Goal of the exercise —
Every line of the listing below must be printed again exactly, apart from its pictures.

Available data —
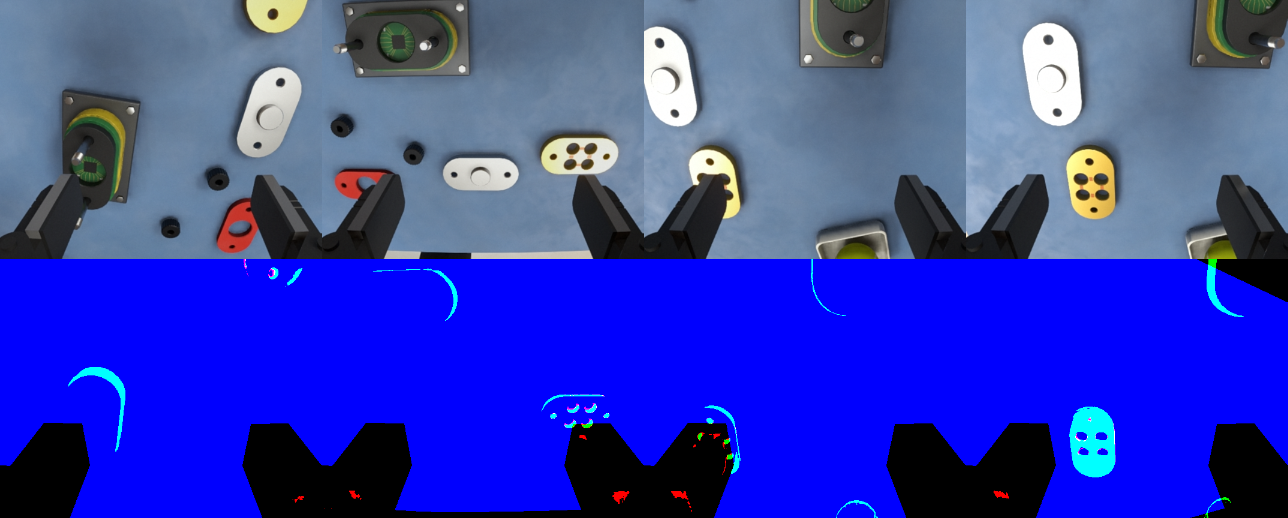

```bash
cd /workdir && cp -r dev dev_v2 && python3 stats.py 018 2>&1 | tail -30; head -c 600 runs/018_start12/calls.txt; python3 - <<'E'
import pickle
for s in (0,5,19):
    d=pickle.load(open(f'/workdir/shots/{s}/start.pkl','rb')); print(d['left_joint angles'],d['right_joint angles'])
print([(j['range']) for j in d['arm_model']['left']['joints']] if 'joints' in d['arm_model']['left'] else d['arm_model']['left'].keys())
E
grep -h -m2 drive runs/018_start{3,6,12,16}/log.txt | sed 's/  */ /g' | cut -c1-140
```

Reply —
```bash
cd /workdir && cp -r dev dev_v2 && python3 stats.py 018 2>&1 | tail -30; head -c 600 runs/018_start12/calls.txt; python3 - <<'E'
import pickle
for s in (0,5,19):
    d=pickle.load(open(f'/workdir/shots/{s}/start.pkl','rb')); print(d['left_joint angles'],d['right_joint angles'])
print([(j['range']) for j in d['arm_model']['left']['joints']] if 'joints' in d['arm_model']['left'] else d['arm_model']['left'].keys())
E
grep -h -m2 drive runs/018_start{3,6,12,16}/log.txt | sed 's/  */ /g' | cut -c1-140
```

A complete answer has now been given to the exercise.